Marywood Theatre Department Returns To Live Events with “The Sonnet Project”


Photo courtesy of Marywood’s Music, Theatre and Dance department.

Richard Andrus, Arts & Entertainment Editor

Marywood’s Music, Theatre and Dance department will present “The Sonnet Project,” a contemporary piece of theatre envisioned for audiences during the COVID-19 pandemic this weekend. The performance will be held behind the Marian Chapel at the Swartz Center for Spiritual Life.

The hour-long production helps audiences experience a group of approximately 20 of Shakespeare’s sonnets by incorporating acting and music in an outdoor setting — reminiscent of the British playwright’s works at the acclaimed Globe Theatre.

The piece wasn’t the department’s original plan for the fall.

When Dr. Timothy Pyles, the new director of the theatre program, came to the university earlier this year, he initially expected to be able to put on a main stage production in the Sette LaVerghetta Center for Performing Arts this fall.

When in-person classes went online in early March, he ended up scrapping these plans and started developing a project that not only would become a celebration of sonnets but would also signify the return of live theatre after a six-month absence.

With his Marywood debut, Pyles said he intends to change the public’s opinion on Shakespeare from one that generally views the works as dense and overly-ornate, to one that can engage with the passion and vivacity behind the short poems.

“The last thing we want to do is quote Shakespeare to people as we memorized it for English class in high school,” said Pyles. “Instead, we want to live with these sonnets so that we can speak and communicate them viscerally and from the heart to help people really experience their emotional content.”

Mason Marie Clark, a senior theater education major who will be stage managing the performances, said she is astonished by the cast’s hard work and dedication both on and off the stage.
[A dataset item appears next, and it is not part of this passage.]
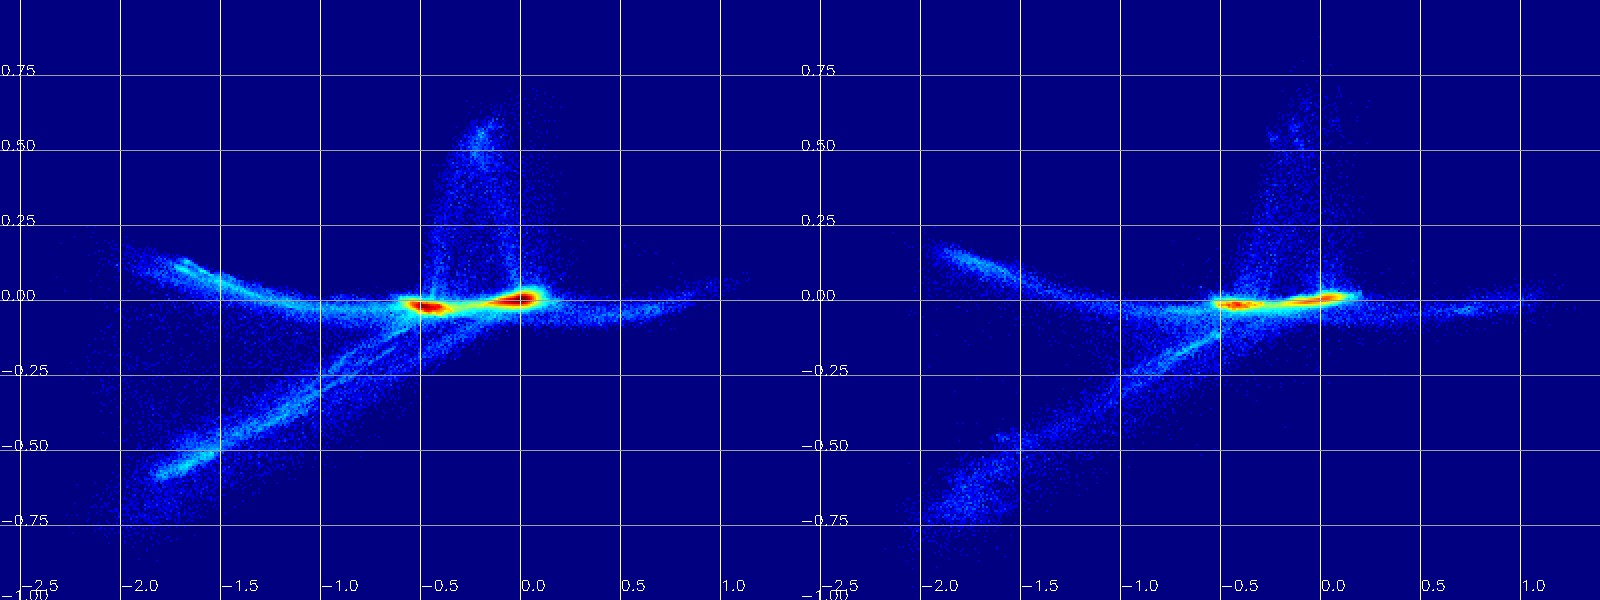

“Our cast of 11 people from a variety of different majors on campus have just emotionally put themselves into this production’s heart and soul,” she said.

Despite its triumphs, Marywood’s return to live theatre hasn’t been without its wide array of complications, especially how to maintain social distancing regulations.

“It’s certainly very challenging under these conditions, seeing as how acting is about the interaction between people face to face and often closer than six feet,” explained Pyles. “Having to create and rehearse the show following all of these [COVID-19] guidelines is very different but I’m very proud of the students, as they are very willing to just kind of go with the flow and try new things to do what needs to be done.”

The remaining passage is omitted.